As a full-time employee at Avera Health and a full-time mom, McDonald knew that if she wanted to complete her bachelor’s degree, she would have to do it online. McDonald said that USD’s online sociology program was crucial to her success, as it allowed her to get her work done at any time of the day.

“I read my textbooks throughout the day – during my lunch breaks, my son’s soccer practices or when he was at church group. And once I finally got home and dinner was done, I would hit the laptop and work until I was falling asleep at my desk,” said McDonald. “It wasn’t easy, but every professor I worked with at USD helped me reach success simply by just believing in me.”

Although financial boundaries are holding her in place right now, McDonald hopes to someday continue into a graduate program to earn a Master of Social Work. When she dreams big, McDonald said she hopes to be in a position where she can continue her work as an advocate for survivors of violence.
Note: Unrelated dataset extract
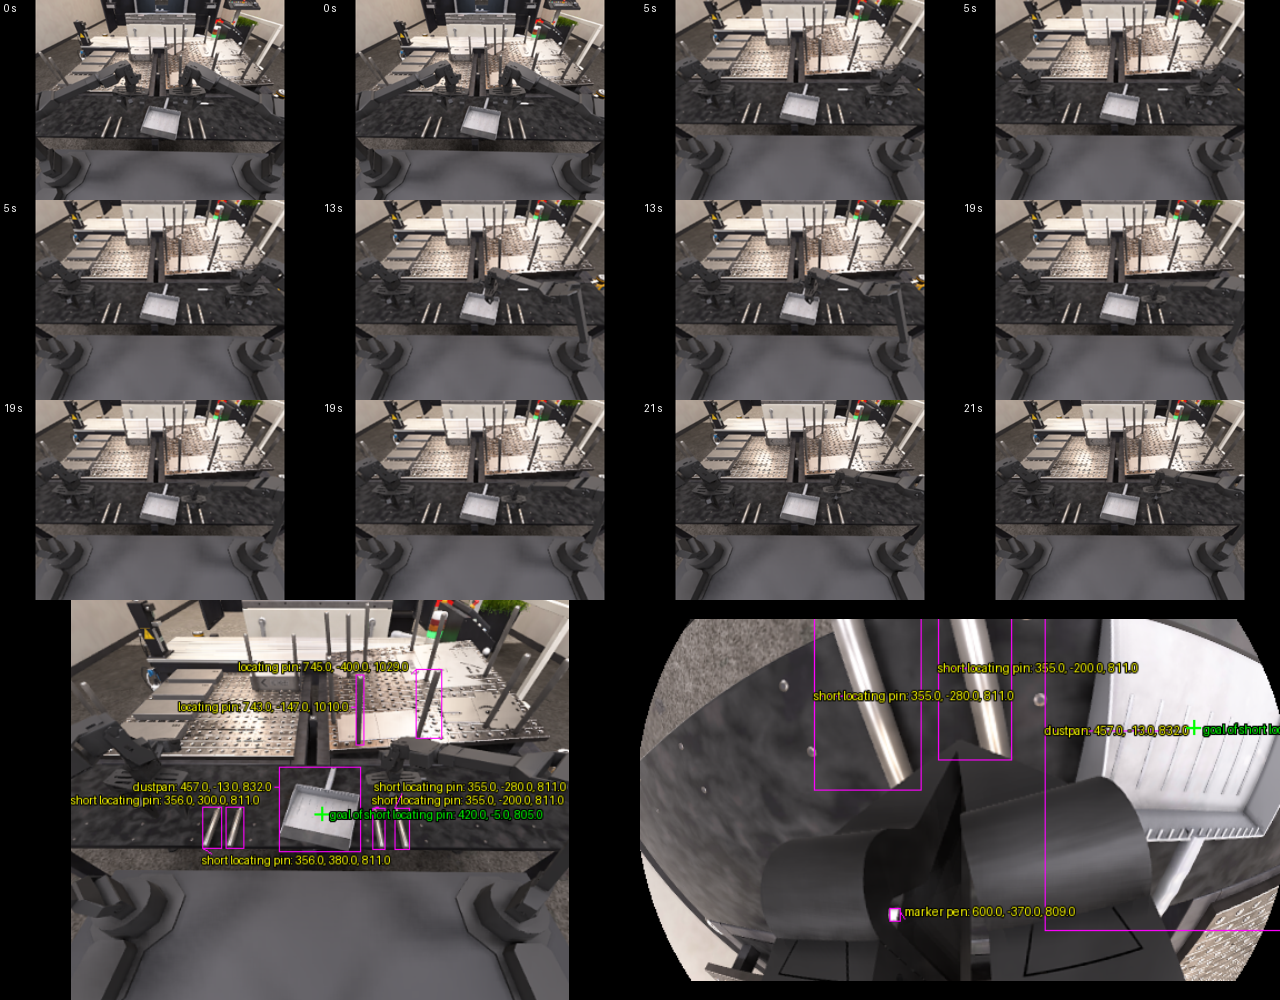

“I would like to develop a statewide educational program aimed at teaching children about safe relationships,” she continued. “One of the gaps I saw as an advocate was between children and adults who were simply unaware of what a safe relationship looked like. If we can educate our children, I believe we have hope in creating a massive impact on the cases of violence in our state.”

Regardless of what her future holds for her, McDonald said she feels proud of what she has accomplished and that she has been able to be a role model for her son.

“I am so proud that I was able to walk across that stage for my son. He has watched me fight through cancer, depression and anxiety; lose my sister and brother; go through a divorce; and struggle through the uncertainty of knowing where the next paycheck would come from,” said McDonald.

“And now, he watched me earn my degree despite all that life has thrown my way.”